Publicado 12/09/2025 12:16

Potencial solução bacteriana contra produtos químicos permanentes

É mostrada uma representação tridimensional de uma molécula de ácido perfluorooctanossulfônico.
UNIVERSIDAD DE NEBRASKA

MADRID 12 set. (EUROPA PRESS) -

Pesquisadores da Faculdade de Engenharia da Universidade de Nebraska-Lincoln estão explorando um aliado surpreendente na luta contra substâncias tóxicas "eternas".

Os cientistas dos laboratórios de Rajib Saha e Nirupam Aich descobriram que uma bactéria fotossintética comum, a Rhodopseudomonas palustris, pode interagir com o ácido perfluorooctanóico (PFOA), um dos tipos mais persistentes de PFASs.

Seu estudo, publicado na Environmental Science: Advances, mostra que a bactéria absorve o PFOA em sua membrana celular, um processo que muda com o tempo.

Essa descoberta fornece informações valiosas sobre como os micróbios naturais poderiam um dia ser aproveitados para ajudar a decompor os PFASs, oferecendo esperança de água mais limpa e um ambiente mais saudável.

REMOVE 44% EM 20 DIAS

Em experimentos de laboratório, a equipe observou que o R. palustris removeu aproximadamente 44% do PFOA do meio em 20 dias. No entanto, grande parte do PFOA foi liberada posteriormente, provavelmente devido à lise celular, destacando tanto o potencial quanto as limitações do uso de microrganismos vivos para sequestrar ou transformar PFAS.

"Embora a R. palustris não tenha degradado completamente o produto químico, nossas descobertas sugerem um mecanismo gradual no qual a bactéria poderia inicialmente prender o PFOA em suas membranas", disse o professor associado Saha. "Isso nos fornece uma base para explorar futuras intervenções genéticas ou de biologia de sistemas que poderiam aumentar a retenção ou até mesmo facilitar a biotransformação."

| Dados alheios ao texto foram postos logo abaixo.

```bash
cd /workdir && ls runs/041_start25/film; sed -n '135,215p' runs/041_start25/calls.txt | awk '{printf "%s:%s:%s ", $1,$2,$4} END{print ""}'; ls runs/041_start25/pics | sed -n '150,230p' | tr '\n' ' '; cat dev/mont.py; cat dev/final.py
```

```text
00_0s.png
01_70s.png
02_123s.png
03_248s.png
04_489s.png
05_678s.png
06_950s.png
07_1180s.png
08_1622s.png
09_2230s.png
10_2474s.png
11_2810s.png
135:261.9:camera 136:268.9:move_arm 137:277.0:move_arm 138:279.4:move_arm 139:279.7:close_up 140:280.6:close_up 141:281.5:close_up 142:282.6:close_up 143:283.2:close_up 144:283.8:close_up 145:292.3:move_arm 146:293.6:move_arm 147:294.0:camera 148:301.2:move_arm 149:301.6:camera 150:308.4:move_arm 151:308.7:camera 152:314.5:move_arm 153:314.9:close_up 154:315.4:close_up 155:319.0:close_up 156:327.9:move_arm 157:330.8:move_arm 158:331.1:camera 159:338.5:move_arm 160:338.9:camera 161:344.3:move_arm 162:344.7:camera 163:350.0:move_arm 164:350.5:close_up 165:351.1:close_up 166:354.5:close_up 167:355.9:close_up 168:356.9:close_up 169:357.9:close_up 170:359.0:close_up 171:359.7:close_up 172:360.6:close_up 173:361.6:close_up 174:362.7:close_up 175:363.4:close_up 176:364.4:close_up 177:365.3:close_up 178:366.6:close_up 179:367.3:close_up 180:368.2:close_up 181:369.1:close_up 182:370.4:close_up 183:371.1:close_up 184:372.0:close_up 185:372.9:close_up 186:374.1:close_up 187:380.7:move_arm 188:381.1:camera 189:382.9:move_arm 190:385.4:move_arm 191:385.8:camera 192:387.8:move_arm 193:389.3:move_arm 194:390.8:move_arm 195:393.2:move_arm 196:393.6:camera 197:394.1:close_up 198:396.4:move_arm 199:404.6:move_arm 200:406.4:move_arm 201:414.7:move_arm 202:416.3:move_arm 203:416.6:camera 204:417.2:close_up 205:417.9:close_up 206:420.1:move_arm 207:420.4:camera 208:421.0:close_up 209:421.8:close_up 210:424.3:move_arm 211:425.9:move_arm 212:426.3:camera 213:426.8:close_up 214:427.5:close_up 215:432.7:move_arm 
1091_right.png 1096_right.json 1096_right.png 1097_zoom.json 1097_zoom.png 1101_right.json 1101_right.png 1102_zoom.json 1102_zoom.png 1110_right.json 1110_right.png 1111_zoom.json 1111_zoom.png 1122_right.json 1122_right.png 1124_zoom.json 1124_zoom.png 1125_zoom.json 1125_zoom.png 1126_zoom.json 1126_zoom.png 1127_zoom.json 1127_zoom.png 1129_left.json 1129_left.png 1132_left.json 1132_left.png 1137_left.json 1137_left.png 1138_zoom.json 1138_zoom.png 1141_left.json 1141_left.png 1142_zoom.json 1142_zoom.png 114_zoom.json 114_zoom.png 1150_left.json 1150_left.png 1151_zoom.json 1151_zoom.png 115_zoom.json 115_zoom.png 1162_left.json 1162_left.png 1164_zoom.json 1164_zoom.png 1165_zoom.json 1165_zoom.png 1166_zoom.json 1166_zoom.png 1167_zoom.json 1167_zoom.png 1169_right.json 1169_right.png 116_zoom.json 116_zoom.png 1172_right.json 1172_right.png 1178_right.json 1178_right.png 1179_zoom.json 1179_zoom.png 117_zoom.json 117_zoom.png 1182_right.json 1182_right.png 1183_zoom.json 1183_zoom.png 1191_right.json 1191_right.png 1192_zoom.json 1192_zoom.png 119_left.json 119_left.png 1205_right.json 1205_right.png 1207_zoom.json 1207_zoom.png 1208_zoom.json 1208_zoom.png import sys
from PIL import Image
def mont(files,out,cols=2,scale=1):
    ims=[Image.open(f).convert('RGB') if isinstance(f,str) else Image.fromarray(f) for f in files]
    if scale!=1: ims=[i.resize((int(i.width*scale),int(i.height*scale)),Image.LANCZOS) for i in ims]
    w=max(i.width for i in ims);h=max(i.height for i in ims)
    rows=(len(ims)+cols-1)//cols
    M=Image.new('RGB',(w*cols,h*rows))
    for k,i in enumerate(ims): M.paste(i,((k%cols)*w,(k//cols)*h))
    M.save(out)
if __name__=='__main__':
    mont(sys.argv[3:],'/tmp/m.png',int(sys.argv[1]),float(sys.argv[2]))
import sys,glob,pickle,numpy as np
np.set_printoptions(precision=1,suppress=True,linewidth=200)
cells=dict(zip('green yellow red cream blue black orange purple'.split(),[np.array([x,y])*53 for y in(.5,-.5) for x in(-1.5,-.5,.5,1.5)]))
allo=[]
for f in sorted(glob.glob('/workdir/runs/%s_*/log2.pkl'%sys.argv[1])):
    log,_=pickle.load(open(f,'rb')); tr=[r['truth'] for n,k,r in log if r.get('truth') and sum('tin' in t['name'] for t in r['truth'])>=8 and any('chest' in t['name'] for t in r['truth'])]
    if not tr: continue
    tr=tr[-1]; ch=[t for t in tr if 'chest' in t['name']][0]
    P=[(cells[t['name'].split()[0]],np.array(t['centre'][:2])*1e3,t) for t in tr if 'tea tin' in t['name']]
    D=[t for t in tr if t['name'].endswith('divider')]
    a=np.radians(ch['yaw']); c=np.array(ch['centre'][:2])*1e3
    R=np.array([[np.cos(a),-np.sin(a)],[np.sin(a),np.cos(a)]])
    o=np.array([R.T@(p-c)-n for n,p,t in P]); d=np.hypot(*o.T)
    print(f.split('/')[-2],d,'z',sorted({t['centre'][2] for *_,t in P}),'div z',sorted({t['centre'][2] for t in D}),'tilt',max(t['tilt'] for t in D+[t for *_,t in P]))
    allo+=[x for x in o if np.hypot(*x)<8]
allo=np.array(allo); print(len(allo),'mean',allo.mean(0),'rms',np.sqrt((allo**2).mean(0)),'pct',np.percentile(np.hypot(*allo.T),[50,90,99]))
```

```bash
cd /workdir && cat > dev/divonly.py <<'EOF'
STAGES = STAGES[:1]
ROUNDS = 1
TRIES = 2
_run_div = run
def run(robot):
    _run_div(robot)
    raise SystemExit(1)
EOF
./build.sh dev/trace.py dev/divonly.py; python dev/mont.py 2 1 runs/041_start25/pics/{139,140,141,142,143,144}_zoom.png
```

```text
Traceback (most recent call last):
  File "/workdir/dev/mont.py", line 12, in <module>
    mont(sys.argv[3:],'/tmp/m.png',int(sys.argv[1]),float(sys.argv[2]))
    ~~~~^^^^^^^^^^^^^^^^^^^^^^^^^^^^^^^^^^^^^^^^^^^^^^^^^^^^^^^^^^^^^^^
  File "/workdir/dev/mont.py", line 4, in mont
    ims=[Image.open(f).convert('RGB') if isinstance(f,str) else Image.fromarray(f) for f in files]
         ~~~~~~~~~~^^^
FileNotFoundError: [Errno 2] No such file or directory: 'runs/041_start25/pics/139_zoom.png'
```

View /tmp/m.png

O laboratório de Aich forneceu experiência em detecção de PFAS, o que permitiu uma análise química precisa das concentrações e do comportamento do PFOA ao longo do tempo. Enquanto isso, a equipe de Saha realizou experimentos que ajudaram a interpretar a reação do corpo a diferentes concentrações de PFAS.

"Esse tipo de colaboração é exatamente o que é necessário para enfrentar desafios ambientais complexos", disse o Prof.

Ao integrar a microbiologia, a engenharia química e a ciência analítica ambiental, estamos obtendo um quadro mais completo de como abordar a contaminação por PFAS com ferramentas biológicas.

A contaminação por PFAS se tornou uma preocupação global devido à sua persistência na água e no solo. Os métodos de tratamento atuais são caros e consomem muita energia. O aproveitamento dos sistemas microbianos oferece uma solução potencialmente de baixo impacto e em escala, embora ainda haja muito a ser feito.

Essa pesquisa representa um passo promissor em direção a esse objetivo, e as equipes já estão explorando estudos de acompanhamento envolvendo engenharia microbiana e biologia sintética para melhorar o potencial de degradação.